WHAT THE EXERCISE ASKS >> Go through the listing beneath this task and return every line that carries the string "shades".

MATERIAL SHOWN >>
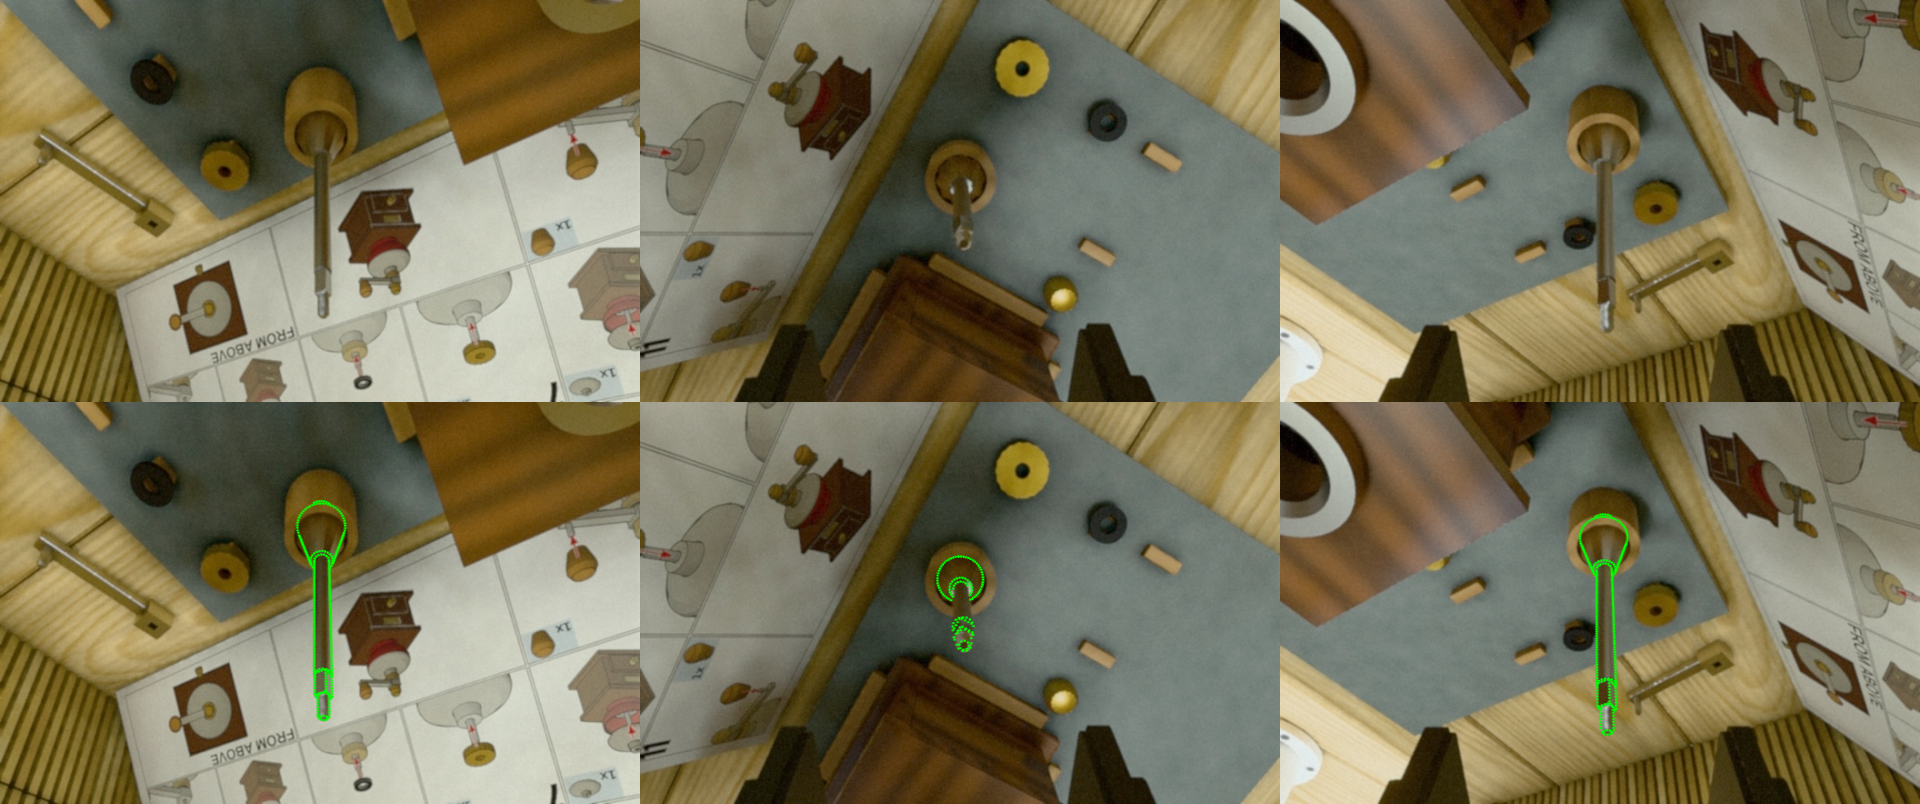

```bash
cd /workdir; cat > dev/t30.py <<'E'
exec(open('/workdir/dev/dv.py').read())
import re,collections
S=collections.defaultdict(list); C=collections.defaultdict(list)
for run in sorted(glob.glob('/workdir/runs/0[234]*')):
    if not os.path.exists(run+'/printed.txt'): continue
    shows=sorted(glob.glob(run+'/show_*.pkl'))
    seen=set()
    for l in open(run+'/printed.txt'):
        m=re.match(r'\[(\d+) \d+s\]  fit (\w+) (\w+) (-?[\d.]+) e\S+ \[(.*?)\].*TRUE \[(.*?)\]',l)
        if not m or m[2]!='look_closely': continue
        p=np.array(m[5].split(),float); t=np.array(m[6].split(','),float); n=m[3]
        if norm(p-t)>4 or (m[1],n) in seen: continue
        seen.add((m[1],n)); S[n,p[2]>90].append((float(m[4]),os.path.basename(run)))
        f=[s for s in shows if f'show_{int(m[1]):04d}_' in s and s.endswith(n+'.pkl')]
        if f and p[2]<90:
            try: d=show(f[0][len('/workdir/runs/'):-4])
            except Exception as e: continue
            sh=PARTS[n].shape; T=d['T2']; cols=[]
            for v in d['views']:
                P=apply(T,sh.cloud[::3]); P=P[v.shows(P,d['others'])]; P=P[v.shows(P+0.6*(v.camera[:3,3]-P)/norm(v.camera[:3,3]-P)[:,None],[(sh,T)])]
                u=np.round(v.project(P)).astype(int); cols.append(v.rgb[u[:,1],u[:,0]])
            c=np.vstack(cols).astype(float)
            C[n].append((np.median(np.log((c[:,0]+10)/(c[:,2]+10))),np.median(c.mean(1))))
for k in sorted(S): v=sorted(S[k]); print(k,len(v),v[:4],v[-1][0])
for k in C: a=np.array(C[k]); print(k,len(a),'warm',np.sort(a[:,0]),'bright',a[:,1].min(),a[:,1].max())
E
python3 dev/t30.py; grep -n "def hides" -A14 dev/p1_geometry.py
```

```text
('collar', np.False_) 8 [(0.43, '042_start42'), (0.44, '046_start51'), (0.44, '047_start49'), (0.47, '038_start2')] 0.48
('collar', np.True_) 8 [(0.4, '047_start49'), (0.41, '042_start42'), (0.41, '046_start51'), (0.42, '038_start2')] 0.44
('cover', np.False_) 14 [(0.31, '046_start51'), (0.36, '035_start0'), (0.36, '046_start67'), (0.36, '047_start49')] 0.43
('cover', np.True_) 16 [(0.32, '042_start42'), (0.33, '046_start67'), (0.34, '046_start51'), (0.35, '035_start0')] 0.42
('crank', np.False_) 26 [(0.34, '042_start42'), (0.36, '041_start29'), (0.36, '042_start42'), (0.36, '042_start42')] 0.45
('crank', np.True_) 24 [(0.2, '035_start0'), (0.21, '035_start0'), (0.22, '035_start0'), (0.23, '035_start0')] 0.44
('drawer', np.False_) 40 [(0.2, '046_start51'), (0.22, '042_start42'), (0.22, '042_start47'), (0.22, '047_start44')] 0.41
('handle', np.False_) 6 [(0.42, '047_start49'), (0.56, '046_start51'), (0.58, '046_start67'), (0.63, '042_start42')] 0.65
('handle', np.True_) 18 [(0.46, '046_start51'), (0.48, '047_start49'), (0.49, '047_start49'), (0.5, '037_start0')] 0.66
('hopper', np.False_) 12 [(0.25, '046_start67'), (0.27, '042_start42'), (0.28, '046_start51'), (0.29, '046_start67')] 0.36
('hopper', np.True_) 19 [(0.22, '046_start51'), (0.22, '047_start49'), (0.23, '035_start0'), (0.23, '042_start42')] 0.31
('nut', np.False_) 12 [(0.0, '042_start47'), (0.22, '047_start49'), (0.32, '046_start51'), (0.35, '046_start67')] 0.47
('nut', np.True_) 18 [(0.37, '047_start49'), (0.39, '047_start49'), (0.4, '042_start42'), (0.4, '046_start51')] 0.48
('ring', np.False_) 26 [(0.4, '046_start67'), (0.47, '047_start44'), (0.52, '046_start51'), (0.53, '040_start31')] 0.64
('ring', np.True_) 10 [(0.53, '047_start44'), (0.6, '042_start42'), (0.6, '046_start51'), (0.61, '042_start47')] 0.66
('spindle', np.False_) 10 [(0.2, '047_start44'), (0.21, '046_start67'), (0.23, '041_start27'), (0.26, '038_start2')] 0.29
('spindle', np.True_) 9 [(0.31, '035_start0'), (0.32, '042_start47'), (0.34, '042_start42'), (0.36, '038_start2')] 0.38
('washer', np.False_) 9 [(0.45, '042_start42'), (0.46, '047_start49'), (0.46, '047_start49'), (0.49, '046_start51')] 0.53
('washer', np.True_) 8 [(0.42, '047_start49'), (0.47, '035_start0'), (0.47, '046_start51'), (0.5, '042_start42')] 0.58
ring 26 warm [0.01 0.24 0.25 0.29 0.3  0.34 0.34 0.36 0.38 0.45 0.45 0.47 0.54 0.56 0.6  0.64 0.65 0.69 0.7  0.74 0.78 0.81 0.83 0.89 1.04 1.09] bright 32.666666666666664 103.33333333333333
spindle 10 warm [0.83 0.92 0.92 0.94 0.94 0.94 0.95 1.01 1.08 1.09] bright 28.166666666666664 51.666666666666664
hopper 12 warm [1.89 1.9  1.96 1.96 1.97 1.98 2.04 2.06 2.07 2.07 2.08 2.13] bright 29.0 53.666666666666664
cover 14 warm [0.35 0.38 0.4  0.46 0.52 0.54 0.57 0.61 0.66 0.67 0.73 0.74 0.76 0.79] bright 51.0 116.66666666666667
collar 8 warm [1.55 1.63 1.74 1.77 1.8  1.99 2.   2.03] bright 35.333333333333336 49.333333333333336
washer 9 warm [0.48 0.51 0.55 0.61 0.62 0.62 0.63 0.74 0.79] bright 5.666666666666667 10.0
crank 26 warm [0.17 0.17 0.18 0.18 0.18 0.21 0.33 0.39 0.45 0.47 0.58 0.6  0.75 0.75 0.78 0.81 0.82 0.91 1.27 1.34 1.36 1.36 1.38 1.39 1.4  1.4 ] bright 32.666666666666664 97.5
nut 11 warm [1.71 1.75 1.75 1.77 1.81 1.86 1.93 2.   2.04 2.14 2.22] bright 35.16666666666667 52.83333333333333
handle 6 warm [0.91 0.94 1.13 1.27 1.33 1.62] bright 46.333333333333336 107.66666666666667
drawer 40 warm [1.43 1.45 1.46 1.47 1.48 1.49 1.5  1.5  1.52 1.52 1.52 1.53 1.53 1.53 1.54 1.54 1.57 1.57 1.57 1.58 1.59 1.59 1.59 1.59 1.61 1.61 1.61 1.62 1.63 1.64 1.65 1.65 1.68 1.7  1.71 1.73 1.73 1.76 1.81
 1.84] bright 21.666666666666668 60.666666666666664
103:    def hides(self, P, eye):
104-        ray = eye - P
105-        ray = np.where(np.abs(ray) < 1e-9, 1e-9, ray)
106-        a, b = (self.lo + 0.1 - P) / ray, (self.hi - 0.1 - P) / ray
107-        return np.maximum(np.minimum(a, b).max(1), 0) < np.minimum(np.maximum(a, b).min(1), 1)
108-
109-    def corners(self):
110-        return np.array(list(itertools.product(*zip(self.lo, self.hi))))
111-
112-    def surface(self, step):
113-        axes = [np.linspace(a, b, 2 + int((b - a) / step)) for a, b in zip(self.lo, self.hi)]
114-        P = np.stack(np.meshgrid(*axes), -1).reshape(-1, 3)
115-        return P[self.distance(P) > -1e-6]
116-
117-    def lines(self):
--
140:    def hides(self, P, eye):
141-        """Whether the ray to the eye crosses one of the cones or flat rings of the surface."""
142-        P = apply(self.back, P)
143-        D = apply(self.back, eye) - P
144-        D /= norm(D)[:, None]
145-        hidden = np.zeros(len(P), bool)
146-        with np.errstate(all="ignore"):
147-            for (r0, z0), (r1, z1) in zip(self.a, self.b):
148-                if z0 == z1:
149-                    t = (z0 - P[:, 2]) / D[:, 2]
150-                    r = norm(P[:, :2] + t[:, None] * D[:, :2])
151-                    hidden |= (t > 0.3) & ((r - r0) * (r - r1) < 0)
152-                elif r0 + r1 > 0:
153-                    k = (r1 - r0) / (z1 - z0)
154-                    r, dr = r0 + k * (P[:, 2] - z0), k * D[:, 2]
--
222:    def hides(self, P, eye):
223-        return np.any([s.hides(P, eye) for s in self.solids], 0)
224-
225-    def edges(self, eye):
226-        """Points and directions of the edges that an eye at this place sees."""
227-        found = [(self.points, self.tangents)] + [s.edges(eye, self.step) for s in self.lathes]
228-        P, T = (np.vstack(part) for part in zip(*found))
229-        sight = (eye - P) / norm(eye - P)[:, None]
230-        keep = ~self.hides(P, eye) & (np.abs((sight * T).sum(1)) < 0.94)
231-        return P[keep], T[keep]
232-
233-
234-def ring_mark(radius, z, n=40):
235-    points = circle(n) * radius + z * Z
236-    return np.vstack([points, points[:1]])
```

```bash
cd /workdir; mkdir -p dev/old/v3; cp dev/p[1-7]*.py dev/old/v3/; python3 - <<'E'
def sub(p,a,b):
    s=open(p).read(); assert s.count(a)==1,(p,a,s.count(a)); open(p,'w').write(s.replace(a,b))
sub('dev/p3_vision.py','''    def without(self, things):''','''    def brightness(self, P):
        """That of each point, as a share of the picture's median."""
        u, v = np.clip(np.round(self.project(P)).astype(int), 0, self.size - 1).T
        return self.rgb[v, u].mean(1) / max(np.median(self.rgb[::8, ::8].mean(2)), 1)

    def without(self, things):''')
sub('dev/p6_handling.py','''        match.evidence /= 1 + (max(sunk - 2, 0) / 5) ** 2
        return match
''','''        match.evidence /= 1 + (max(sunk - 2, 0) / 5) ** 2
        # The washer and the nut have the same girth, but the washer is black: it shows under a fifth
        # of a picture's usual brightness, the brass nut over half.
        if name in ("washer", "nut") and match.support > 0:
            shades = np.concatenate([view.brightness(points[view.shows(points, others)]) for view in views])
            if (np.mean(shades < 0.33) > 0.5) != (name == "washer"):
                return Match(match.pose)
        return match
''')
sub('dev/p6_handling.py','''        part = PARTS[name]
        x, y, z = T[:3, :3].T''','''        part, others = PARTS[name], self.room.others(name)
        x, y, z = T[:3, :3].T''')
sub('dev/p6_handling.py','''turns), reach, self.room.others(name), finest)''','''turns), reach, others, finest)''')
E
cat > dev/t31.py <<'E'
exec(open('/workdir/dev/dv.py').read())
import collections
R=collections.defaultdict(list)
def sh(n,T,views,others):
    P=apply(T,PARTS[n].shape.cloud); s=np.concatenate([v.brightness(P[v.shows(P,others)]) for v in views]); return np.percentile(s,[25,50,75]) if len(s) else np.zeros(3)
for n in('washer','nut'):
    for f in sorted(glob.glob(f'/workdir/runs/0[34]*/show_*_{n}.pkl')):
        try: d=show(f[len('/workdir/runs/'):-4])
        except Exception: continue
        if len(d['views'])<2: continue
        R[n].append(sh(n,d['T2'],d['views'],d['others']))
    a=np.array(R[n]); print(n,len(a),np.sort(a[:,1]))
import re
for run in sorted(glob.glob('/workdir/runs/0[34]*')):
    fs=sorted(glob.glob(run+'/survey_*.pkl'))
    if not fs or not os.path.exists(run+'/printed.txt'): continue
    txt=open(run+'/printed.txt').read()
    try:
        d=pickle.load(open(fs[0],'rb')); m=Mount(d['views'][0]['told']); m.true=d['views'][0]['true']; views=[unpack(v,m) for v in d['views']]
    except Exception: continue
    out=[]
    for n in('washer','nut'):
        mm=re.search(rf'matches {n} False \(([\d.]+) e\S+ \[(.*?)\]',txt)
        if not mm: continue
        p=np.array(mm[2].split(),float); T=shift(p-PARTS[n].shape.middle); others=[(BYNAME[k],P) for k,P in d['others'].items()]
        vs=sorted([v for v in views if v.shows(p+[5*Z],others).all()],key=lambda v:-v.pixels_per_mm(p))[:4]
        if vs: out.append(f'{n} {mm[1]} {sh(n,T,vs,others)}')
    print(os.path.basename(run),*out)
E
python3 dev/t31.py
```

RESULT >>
            shades = np.concatenate([view.brightness(points[view.shows(points, others)]) for view in views])
            if (np.mean(shades < 0.33) > 0.5) != (name == "washer"):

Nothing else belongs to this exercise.